For many shoppers, the Morrisons name is the recognisable part. It points not to a single old relish origin story, but to the familiar supermarket world of British own-label groceries: practical jars, sensible labels, and the sort of item you add to the trolley because you already know where it will go at home. Sweet onion relish is very much in that camp. It is not trying to be the centrepiece. It is there for the cheese board that is mostly just cheese and crackers, the sausage bap that needs help, or the leftover roast sandwich that deserves better than dry bread and optimism.

A British Shop Story Behind the Shelf

A business trading under this shop name is located on The Old High Street in the Creative Quarter of Folkestone, Kent, England, and the website says the business was started in August 2013. Its stated founding idea was a frustration that much of what was generally available for sale in the UK was sourced from abroad. That is brand-family context rather than Morrisons relish history, and the distinction matters. The modern jar comes through a wider British grocery world, while the shop story speaks to why familiar UK products still matter when people are trying to find them far from home. Corporate clarity is rarely as tidy as a shelf label, but the impulse is easy enough to understand.
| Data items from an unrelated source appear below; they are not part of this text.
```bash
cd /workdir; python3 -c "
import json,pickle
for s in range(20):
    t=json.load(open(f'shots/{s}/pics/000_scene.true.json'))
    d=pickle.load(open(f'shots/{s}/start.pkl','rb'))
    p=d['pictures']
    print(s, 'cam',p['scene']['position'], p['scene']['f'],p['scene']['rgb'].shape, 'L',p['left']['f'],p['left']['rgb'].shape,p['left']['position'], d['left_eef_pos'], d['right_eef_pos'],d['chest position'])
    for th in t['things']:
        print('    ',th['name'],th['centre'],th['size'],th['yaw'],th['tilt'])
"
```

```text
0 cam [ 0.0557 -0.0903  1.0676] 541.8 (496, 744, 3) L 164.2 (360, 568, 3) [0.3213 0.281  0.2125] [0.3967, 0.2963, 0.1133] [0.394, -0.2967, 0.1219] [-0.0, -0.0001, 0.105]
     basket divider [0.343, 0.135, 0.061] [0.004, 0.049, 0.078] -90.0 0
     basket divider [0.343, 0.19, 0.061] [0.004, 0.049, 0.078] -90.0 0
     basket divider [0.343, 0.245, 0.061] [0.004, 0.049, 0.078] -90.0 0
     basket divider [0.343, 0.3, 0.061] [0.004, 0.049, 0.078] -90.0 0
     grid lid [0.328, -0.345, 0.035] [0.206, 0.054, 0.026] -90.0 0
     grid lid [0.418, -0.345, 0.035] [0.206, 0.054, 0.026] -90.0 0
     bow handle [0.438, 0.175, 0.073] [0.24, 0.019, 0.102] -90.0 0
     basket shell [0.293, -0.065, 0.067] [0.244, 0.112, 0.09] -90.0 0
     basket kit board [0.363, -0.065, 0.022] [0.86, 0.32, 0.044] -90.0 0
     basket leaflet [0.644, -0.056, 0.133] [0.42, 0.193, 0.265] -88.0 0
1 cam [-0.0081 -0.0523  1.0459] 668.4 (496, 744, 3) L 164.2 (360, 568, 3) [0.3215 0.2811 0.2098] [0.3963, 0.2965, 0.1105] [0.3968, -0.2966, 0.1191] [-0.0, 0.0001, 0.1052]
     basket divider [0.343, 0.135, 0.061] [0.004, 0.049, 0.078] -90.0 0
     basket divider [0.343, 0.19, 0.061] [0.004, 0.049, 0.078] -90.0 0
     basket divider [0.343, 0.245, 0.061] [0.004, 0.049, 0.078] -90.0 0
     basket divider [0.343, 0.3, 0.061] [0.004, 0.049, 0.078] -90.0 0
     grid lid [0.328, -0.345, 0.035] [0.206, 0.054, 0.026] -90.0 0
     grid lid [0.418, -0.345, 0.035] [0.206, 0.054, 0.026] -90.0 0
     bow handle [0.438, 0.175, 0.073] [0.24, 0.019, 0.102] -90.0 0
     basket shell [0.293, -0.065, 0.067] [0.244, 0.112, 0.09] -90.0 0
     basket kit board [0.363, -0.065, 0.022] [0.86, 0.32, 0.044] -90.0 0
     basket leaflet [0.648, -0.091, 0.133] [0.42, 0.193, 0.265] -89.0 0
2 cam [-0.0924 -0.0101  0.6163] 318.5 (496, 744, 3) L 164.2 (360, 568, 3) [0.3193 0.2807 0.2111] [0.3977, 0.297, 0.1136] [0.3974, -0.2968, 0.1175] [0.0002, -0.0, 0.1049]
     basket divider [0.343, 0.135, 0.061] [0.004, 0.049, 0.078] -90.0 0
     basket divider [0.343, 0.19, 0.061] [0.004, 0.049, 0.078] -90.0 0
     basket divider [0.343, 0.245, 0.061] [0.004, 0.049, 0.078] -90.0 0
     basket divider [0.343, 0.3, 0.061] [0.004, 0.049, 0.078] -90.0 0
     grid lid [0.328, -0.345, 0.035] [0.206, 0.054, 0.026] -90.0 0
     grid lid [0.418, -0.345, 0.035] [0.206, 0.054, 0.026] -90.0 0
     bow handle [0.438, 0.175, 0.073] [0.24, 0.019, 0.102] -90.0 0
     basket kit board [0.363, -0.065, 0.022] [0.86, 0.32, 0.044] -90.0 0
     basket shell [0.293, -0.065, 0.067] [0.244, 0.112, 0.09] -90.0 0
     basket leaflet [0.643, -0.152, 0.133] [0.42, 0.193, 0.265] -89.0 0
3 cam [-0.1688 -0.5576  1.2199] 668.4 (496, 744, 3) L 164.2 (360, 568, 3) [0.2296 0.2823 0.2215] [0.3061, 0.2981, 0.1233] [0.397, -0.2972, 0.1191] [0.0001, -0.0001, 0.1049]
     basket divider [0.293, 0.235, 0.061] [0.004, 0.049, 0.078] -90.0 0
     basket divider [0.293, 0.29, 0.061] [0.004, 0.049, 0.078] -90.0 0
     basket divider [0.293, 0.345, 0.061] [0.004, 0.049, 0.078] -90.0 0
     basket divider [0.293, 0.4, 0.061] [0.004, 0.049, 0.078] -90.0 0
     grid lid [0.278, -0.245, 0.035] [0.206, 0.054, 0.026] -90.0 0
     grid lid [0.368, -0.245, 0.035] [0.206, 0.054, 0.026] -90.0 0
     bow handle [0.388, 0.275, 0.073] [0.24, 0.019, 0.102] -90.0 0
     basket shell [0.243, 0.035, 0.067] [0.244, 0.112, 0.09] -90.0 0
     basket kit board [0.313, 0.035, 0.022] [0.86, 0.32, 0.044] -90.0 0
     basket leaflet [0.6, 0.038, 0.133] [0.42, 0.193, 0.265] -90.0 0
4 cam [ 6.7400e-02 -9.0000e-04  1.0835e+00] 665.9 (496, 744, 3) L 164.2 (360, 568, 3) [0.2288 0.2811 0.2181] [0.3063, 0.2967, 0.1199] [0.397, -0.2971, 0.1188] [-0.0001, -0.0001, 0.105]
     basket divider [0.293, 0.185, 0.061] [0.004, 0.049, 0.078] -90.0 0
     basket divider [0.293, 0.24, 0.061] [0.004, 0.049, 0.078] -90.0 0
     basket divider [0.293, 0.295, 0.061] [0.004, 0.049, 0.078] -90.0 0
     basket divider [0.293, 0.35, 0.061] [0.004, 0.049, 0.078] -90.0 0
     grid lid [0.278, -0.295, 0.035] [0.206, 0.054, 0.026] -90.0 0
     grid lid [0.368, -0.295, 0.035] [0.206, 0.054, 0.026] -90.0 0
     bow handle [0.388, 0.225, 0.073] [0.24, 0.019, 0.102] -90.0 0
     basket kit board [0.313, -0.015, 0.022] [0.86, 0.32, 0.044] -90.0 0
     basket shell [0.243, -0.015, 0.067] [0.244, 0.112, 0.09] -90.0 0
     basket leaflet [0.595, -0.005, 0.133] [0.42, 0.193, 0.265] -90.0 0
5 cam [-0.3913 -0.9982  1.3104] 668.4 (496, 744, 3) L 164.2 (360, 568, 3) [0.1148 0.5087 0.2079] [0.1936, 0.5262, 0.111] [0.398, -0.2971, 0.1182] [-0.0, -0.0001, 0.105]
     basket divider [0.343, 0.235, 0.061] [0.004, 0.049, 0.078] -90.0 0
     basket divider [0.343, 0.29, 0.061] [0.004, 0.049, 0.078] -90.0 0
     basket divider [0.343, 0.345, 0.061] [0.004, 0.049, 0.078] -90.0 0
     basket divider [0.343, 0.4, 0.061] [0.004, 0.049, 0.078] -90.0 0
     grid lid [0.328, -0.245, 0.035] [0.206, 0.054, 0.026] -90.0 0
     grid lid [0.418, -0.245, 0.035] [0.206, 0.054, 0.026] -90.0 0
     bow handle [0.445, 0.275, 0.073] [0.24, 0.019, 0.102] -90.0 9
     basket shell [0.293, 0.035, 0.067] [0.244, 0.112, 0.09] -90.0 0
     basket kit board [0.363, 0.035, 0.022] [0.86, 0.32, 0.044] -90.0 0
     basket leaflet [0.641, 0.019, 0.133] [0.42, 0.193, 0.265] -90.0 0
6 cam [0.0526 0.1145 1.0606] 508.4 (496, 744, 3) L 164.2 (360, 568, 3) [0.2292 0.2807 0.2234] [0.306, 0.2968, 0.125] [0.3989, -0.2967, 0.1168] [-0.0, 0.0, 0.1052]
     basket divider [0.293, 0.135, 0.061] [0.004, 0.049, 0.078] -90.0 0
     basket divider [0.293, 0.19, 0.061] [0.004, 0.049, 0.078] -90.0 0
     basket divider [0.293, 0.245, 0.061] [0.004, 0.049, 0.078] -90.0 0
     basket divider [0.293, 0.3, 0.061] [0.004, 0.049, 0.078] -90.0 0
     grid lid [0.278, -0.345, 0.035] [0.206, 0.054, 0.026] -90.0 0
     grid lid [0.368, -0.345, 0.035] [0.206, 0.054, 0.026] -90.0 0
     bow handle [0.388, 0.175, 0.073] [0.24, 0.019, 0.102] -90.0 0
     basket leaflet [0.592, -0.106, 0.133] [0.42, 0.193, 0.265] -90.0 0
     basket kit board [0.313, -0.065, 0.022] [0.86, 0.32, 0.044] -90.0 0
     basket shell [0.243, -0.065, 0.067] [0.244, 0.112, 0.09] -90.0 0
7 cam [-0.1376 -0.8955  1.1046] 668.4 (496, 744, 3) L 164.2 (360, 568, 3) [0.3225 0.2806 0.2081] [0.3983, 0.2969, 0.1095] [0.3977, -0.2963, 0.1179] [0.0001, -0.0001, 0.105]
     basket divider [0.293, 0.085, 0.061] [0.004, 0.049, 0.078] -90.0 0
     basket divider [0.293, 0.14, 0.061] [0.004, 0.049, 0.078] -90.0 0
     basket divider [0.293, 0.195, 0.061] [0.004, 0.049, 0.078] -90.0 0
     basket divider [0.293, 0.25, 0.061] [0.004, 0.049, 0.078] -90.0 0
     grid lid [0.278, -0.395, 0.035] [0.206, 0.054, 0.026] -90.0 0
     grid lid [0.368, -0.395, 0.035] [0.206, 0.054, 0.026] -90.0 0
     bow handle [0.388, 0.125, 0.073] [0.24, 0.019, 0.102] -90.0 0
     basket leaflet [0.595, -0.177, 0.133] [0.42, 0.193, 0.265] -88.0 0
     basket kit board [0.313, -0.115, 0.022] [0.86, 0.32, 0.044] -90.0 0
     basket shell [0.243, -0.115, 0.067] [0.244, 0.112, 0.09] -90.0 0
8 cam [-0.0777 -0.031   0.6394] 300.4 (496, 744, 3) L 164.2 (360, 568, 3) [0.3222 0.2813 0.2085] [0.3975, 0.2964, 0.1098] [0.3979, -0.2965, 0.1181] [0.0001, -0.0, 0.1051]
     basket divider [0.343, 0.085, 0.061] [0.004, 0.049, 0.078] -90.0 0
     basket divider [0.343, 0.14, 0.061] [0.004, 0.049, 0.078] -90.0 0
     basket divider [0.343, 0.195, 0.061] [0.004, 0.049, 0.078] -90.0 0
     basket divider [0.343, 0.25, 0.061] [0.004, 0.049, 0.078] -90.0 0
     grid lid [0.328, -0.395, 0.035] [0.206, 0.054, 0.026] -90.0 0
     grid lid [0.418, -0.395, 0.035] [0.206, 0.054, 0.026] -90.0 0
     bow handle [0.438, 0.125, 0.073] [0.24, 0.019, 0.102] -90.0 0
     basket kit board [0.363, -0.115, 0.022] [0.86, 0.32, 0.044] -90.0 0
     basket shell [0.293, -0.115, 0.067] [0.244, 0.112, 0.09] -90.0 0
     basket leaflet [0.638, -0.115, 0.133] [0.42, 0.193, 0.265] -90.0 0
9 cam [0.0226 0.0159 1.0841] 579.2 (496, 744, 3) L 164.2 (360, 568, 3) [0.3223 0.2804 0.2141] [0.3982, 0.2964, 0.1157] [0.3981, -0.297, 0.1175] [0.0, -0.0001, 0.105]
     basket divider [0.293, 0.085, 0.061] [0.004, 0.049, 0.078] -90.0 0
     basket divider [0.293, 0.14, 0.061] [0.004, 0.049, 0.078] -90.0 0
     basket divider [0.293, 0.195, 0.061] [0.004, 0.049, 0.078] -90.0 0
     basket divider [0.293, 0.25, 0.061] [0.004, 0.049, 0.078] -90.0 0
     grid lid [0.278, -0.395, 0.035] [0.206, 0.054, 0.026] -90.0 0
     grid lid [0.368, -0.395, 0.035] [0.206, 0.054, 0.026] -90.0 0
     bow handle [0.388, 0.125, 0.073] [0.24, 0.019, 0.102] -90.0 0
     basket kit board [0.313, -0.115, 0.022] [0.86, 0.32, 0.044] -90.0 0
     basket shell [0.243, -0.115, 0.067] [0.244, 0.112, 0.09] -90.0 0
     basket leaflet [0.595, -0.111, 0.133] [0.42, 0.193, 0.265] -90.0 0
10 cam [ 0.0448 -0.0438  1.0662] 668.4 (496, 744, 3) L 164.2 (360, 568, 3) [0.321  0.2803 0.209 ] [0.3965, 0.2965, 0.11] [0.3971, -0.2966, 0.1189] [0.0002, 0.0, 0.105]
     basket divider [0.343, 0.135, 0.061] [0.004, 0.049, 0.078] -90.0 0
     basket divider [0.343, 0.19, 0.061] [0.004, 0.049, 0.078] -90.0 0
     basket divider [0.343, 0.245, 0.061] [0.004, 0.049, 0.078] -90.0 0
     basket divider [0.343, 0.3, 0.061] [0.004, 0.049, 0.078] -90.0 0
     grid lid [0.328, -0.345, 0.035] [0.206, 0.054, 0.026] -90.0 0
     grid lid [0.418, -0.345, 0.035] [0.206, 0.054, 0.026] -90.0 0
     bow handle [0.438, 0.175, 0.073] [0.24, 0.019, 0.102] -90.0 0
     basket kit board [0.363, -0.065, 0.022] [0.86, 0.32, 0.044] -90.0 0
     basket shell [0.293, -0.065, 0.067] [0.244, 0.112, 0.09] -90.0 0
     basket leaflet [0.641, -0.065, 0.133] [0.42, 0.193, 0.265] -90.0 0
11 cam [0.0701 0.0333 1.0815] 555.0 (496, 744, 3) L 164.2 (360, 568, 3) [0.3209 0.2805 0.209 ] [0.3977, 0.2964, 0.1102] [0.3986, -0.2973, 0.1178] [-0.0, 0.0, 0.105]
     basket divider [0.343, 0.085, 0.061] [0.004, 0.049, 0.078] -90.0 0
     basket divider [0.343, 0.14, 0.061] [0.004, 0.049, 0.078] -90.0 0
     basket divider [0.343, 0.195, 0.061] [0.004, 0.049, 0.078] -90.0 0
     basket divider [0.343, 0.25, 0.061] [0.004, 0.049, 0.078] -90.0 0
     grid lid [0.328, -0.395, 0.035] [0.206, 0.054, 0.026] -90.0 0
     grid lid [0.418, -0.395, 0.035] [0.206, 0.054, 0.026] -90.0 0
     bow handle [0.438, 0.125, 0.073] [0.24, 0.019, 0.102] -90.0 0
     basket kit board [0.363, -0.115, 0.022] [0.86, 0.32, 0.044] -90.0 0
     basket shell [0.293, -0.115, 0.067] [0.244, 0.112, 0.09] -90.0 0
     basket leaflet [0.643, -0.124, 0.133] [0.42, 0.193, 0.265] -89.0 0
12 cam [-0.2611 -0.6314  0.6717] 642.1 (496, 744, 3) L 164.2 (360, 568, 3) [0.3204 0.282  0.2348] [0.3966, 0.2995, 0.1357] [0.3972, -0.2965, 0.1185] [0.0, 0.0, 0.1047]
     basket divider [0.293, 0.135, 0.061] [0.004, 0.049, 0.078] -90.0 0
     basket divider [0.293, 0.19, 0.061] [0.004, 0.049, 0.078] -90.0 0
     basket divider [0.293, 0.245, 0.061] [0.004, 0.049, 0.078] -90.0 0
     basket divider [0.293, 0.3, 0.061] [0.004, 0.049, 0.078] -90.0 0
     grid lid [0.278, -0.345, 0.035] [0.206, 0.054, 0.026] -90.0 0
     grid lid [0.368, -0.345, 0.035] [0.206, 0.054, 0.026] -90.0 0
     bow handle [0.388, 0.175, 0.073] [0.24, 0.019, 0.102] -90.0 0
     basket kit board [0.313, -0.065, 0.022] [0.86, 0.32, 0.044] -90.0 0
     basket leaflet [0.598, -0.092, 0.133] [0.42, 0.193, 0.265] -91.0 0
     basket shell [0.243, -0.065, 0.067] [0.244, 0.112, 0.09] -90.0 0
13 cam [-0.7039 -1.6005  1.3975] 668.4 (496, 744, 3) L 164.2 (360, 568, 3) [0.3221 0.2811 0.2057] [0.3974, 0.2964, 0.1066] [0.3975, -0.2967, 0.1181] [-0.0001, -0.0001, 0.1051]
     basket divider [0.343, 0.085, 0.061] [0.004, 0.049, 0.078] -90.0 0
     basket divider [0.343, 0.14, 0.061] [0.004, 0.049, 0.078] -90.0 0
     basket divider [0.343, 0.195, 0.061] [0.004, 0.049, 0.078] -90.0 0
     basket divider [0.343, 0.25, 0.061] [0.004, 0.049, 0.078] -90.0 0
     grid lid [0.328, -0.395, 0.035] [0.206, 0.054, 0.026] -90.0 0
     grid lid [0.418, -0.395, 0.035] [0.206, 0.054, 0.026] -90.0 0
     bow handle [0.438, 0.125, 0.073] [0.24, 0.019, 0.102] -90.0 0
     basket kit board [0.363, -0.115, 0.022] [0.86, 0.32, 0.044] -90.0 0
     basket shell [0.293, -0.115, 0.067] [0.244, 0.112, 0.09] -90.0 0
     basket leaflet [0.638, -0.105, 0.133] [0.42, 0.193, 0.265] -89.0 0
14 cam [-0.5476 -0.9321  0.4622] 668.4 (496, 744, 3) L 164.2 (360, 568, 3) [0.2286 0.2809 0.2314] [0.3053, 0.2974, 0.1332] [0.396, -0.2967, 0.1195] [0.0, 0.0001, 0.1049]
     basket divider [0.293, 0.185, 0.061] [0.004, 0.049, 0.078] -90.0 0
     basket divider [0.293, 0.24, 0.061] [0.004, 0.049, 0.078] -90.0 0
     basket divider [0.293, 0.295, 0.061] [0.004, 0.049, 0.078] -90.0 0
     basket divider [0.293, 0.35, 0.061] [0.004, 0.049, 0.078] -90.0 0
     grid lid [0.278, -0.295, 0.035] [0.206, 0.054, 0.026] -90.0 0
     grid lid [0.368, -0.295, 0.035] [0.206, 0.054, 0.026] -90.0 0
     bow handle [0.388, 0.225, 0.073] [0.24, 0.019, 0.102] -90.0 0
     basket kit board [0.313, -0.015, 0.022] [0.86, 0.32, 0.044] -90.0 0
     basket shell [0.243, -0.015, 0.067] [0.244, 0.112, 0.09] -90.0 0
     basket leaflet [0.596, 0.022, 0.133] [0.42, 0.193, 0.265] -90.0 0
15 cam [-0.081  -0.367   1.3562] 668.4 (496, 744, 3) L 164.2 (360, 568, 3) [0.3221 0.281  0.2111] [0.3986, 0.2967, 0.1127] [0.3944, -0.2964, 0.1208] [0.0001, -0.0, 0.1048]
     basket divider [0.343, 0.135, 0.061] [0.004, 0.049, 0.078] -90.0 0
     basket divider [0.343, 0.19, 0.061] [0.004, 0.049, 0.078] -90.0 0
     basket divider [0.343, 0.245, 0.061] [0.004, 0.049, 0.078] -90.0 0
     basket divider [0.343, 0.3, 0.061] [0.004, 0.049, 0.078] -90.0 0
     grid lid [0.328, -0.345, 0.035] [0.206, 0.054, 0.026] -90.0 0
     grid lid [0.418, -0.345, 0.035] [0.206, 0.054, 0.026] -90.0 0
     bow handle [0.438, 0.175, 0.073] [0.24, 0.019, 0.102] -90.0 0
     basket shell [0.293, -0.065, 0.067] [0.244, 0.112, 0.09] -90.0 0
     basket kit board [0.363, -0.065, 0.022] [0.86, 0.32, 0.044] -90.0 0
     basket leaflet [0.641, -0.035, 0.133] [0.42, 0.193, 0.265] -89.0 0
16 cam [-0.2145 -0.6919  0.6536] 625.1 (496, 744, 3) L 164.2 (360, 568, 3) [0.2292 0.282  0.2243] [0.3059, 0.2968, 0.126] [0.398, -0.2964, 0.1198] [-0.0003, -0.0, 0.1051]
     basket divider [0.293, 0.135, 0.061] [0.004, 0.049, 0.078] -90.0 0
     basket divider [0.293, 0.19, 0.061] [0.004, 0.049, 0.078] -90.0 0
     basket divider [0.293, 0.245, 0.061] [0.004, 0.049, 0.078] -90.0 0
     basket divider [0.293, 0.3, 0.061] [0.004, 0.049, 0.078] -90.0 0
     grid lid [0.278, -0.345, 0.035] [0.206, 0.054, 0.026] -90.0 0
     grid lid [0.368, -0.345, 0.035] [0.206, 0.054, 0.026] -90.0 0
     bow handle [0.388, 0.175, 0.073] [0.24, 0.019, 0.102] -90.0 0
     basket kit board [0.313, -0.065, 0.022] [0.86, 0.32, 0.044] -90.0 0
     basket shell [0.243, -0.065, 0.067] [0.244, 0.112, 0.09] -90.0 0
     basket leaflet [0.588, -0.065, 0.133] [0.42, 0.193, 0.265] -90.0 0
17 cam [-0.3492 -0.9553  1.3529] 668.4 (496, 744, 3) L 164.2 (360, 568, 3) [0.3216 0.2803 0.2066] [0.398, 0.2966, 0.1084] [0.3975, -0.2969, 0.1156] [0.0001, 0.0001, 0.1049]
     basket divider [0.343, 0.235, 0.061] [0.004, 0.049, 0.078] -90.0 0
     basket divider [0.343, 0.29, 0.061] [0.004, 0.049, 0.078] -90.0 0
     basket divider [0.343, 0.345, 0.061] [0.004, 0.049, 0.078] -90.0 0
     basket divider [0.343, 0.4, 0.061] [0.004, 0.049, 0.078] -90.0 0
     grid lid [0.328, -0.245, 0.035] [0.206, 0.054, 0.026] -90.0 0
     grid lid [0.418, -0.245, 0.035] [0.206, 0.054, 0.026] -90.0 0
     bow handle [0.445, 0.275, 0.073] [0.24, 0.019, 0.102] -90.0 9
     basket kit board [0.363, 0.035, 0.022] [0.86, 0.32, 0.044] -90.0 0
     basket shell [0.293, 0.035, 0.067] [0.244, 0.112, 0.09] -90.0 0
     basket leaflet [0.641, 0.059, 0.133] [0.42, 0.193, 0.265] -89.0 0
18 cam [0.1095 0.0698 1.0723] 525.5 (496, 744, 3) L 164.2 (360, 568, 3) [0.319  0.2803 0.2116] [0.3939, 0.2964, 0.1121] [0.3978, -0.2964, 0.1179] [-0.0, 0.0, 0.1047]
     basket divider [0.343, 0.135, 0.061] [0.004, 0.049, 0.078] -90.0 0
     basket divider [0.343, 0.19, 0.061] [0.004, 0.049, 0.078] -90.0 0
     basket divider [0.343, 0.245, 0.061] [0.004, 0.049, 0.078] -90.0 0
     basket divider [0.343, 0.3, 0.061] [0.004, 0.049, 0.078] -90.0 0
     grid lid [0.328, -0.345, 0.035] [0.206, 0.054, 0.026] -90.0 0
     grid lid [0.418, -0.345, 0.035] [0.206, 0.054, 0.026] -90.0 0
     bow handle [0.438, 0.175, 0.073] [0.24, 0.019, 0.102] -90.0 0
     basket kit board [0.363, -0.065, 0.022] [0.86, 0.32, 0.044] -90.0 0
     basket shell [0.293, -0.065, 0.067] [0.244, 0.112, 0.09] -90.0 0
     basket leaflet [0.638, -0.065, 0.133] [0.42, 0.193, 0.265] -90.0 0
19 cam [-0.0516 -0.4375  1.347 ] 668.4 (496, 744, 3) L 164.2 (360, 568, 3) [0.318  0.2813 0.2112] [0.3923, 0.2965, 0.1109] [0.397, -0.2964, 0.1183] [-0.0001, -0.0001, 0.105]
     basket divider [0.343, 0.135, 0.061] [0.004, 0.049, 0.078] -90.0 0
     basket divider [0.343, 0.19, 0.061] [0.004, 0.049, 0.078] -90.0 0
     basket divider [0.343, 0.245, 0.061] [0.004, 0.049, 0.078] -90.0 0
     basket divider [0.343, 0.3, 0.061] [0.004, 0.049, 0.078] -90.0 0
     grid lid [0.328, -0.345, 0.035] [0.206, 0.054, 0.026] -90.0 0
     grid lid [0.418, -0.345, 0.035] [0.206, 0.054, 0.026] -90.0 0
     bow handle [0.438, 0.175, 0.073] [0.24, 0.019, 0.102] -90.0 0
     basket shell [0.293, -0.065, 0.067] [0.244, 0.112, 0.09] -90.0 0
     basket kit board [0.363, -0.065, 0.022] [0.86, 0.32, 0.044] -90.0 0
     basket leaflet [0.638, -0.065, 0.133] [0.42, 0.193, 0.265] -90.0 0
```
Why Sweet Onion Travels Well

Relish is one of those products that makes particular sense to British shoppers in Canada because it solves a small but persistent problem. Canadian supermarkets are full of condiments, of course, but they do not always land in quite the same place on the British food map. A sweet onion relish from home has the right sort of balance for a ploughman’s-style plate, a cheese sandwich, a sausage roll lunch, or burgers cooked outside while someone insists the weather is β€œnot too bad, actually.” It is not just sweetness. It is the familiar jar logic: sharp enough to cut through richness, soft enough to spoon generously, and dependable enough to keep around.

The Fridge-Door Feeling

For expats, this is the kind of grocery memory that does not announce itself until it is missing. You remember it when building a sandwich, when putting out cold cuts, or when trying to make a weeknight tea feel a little less assembled from whatever was left. It has the flavour of supermarket runs, family barbecues, and grandparents producing six jars for three people because β€œyou never know.” Morrisons Sweet Onion Relish belongs to that practical British tradition of making ordinary food better without making a speech about it. A quiet sign-off from The Great British Shop: some jars are small, but homesickness is oddly specific.